The XBox 360 dashboard is the user interface to the XBox operating system. When the game console is booted up, the user is presented with a display that looks like:

The user can navigate to different sections of the display using the XBox 360 controller to switch “Blades” - between, Games, Media, and other functions. It’s a fairly usable design, though it is difficult to make sense of initially (at least, based on my experience).

Over at the blog The Fanboys, there is a fantastic analysis of the 360 dashboard display. The dashboard is broken down into pixels and classified as being used for the user’s content, interactive items (buttons, menus, etc.), ad space, or blank space. The results are startling but also inform a smart redesign that minimizes dead space but does not lead to increased clutter. It’s a really impressive redesign.

The Fanboys: Dreaming of Dashboard 2.0

As someone who is starting to propose a display redesign for a submarine tactical system, this kind of analysis could be incredibly useful to implement. At the very least, it gets the mind thinking in a visual, yet quantitative, manner. Oftentimes, it is easy to be descriptive about changes that need to be done. But when you get sensible and realistic numbers, the case becomes far more convincing.

Animations and the iPhone

Animation in computer interface has been used for as long as the technology has been able to support it. The infamous “Clippy” in Microsoft 1997-2003 is an example of that. However, Clippy was almost universally despised because the animations tended to slow down completing a task. Even worse, when the user is idle (possibly thinking about something), the on-screen character would do a little dance, providing a distraction. No wonder why Clippy was even hated by Microsoft.

Animations can be useful, though, in the right context. On the iPhone/iPod Touch user interface, there are several examples of animations providing information about the state of the interface. This video below (created by me, which explains the awful production values), shows two instances of this. One is zooming and scrolling during navigation in Maps, and the other is scrolling in Safari, the web browser.

These animations naturally fit in the interface; they are not superfluous like Clippy. The zooming and scrolling in maps provides information about location and space. As users progress through the fake turn-by-turn directions, Maps could simply display the next turn. Instead, Maps zooms out from the old location and zooms in to the new location. This provides the user with a sense of where they are in the global sense, but also where they’ve come from in the relative sense (“We’ve driven very far southeast.”) This is useful in giving users a sense of situational awareness about the state of their trip.
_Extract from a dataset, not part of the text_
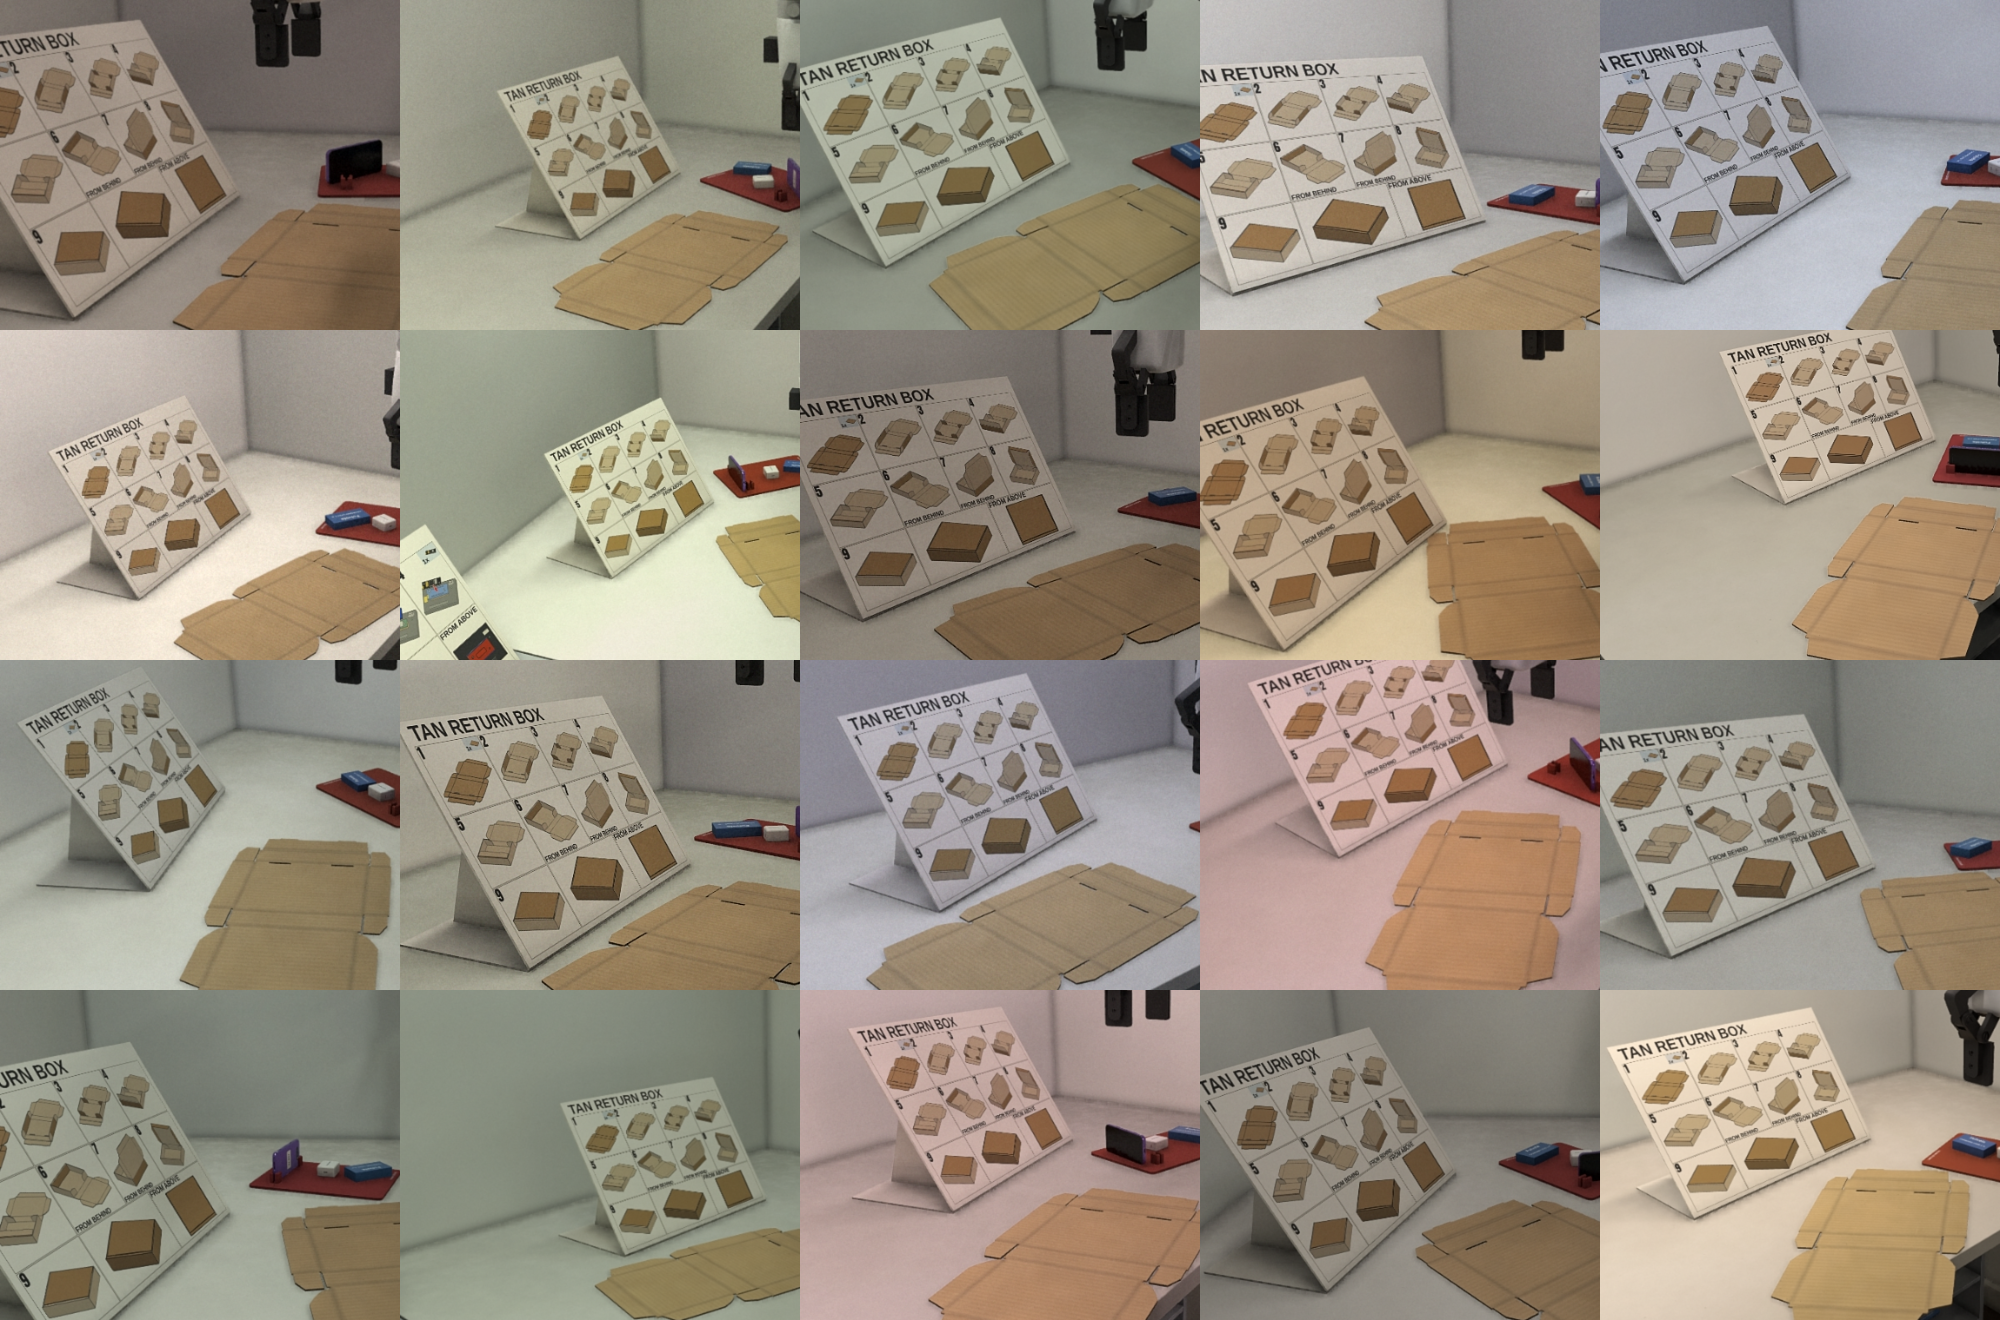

The Safari animation is much more subtle – you scroll a page by tapping on the screen with your finger and dragging. When you reach the top or bottom of a page, trying to scroll more gives the user the sense of dragging the whole window, which visually implies to the user that there is no more to see. This is incredibly smart for this interface. In a regular computer interface, scroll bars are used to give the user a sense of position in the document. Scroll bars would not fit well in the iPod Touch interface, however, because many users would feel they had to use this bar to scroll, and the finger is not precise enough to grab a narrow area like that. Instead, the iPod Touch uses the entire screen as an effective scroll bar.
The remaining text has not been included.